Ennui

Ennui

9 mars 2024 Non Par Paul Rassat

Les vieux meurent d’ennui. Le niveau des programmes télévisés précipite leur fin. Ils meurent d’ennui lorsqu’ils quittent l’organisation sociale qui repose presque uniquement sur le travail. La valeur travail qui les avale de leur vivant et les parque ensuite comme des rebuts. Ils meurent de solitude, de se sentir inutiles, exclus du flux tendu qui régit nos rapports, humains et capitalistes.

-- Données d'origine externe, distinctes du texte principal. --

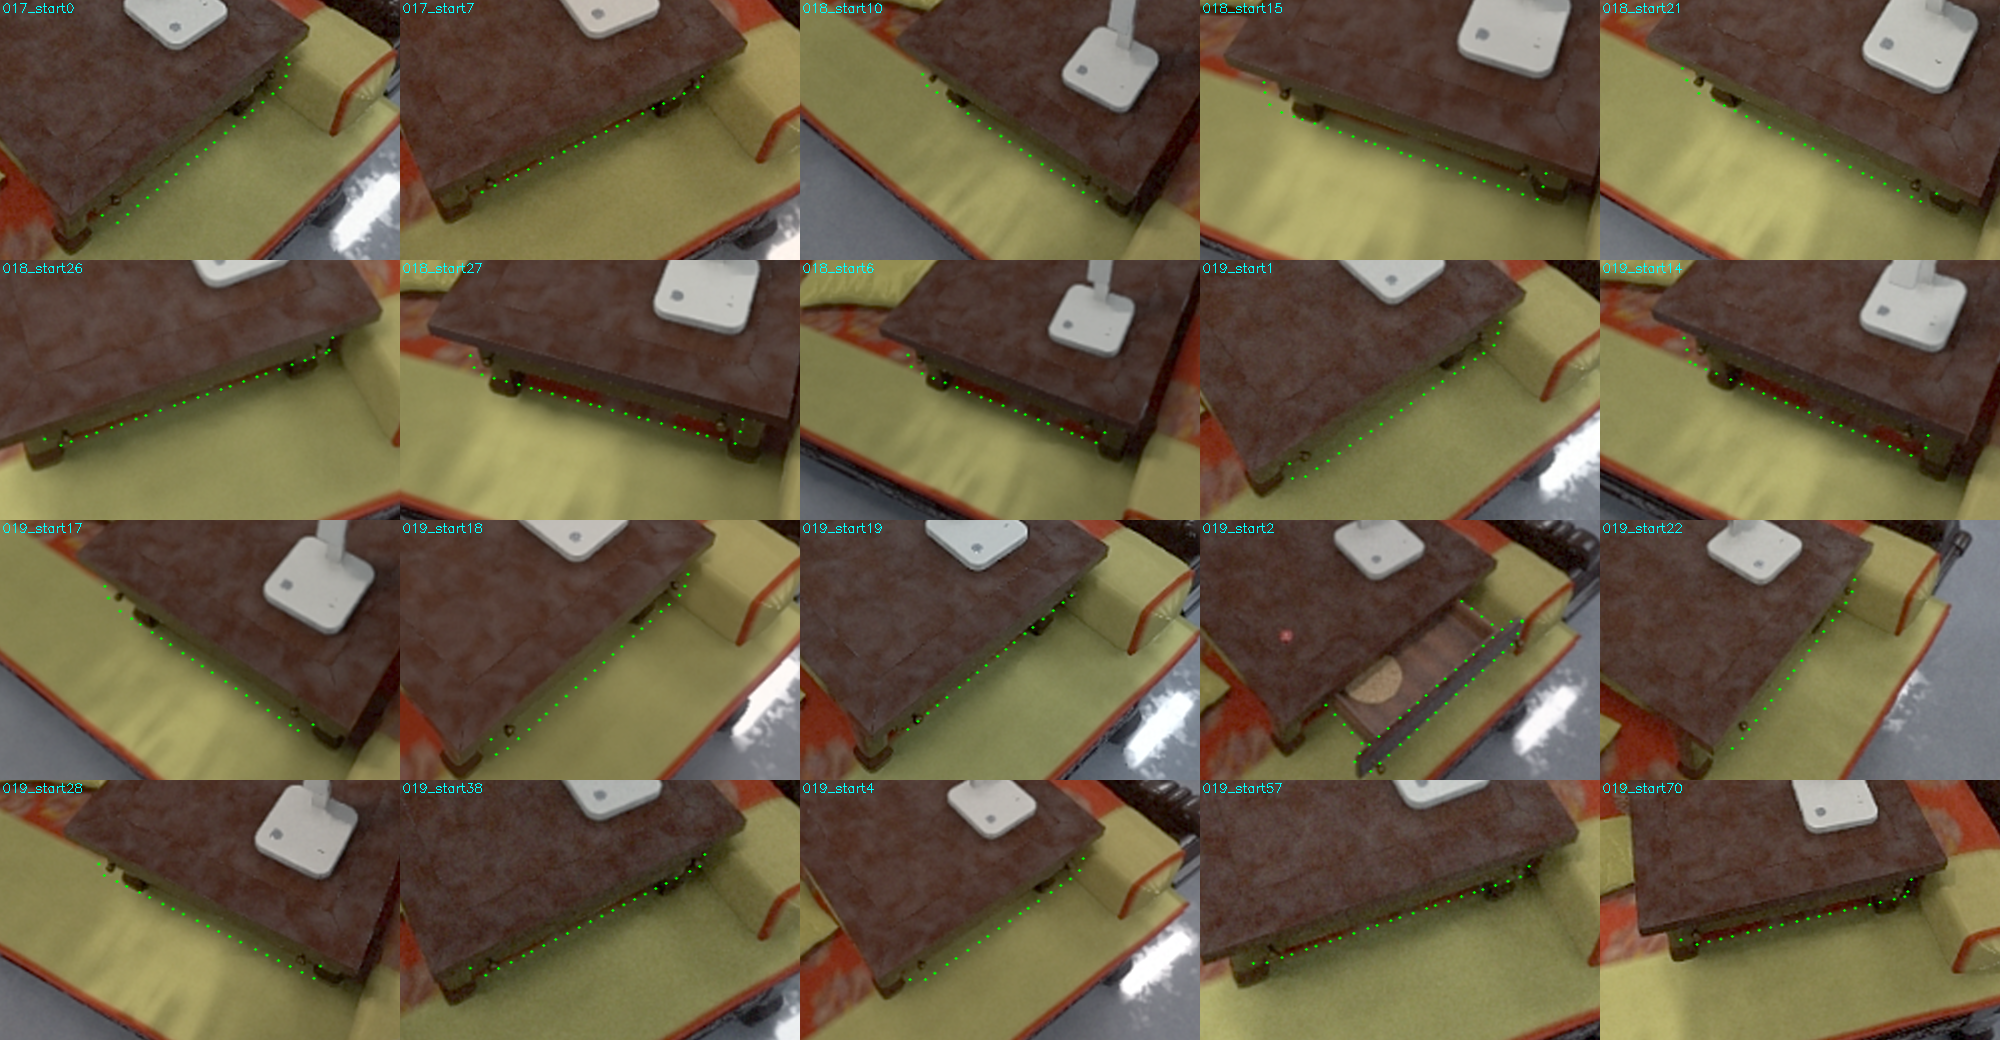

Voici une courte nouvelle sur les vieux.

Interdiction de nourrir les vieux sous peine de les rejoindre

Devant les larges baies vitrées du bus striées de barres métalliques défilaient les maisons de retraite, toutes identiques. Une litanie de bâtiments cubiques, cours goudronnées, arbres synthétiques à intervalles réguliers, personnes âgées tendant mollement les mains en direction du bus, bouches ouvertes vers les baies fermées.

   Depuis que nous avions pénétré dans ce quartier ceint  tout du long de hautes murailles de métal je me demandais pourquoi je m’étais inscrit pour cette visite organisée par le comité d’entreprise de l’entreprise dans laquelle je travaillais en attendant d’être vieux.

   Nous avions déjà visité les quartiers des jeunes, des nourrissons, des robots, des dirigeants politiques, des financiers, des artistes, des chômeurs cherchant un travail, des chômeurs ne cherchant pas de travail, le quartier des chercheurs, le quartier des sportifs.

   Notre société était particulièrement bien organisée. Afin d’en préserver la diversité, il avait été décidé de la diviser en quartiers rationnellement séparés les uns des autres, chacun comportant autant de sous quartiers que de nuances de peau, d’orientations sexuelles. On avait même pensé à aménager un quartier pour les marginaux qui n’entraient dans aucune catégorie afin qu’ils en forment une.

« Interdiction de nourrir les vieux sous peine de les rejoindre » affichaient régulièrement d’immenses panneaux.

— Pourquoi ? demandai-je au guide.

—  Parce qu’ils n’ont plus de dents. On les leur arrache à l’entrée dans le quartier des vieux. C’est plus simple, nourriture molle, digestion légère, moins de soins à fournir, rationalisation et économies.

C’est que les choses avaient bien évolué depuis qu’il avait été enfin possible de réformer et de moderniser la société pour le plus grand bien des citoyens qui, jusque là, n’étaient pas conscients de leurs véritables intérêts, ces fameux Gaulois qui n’avaient pour eux que la Gaule avant que les Romains ne la leur prissent et qui, depuis, se comportaient en coqs irresponsables, croyant afficher ainsi une virilité perdue. Les choses fonctionnaient désormais sur un mode rationnel, rentable, sans déperdition.

   L’ennui avait, entraîné avec lui la mélancolie et la nostalgie. Je n’avais connaissance d’états d’âme tristement humains que par ouï dire, qui circulaient encore un peu dans une sorte de dépôt mémoriel de plus en plus volatil.

   La régularisation, la planification avaient dissipé tout sens de l’effort, tout esprit de compétition si destructeur. Ainsi, nous, les travailleurs, nous travaillons sans discontinuer, sans vacances qui nous obligeraient à reprendre le collier et à éprouver des regrets liés à l’oisiveté. Rien de tel que la régularité. Ce mode de vie sans changement me rassure.

   Il y a bien sûr ces petites escapades à travers les quartiers, juste le temps de réaliser à quel point nous sommes tous des privilégiés.

   Un léger point d’angoisse cependant. Oh, à peine. Je suis convoqué demain au centre médical. Dix minutes pour me reproduire. Je me demande si je vais y arriver. Je n’apprécie pas cette part de hasard qui subsiste dans nos vies. J’espère que tout a été planifié.

   J’en dirai un mot à la prochaine réunion de régulation.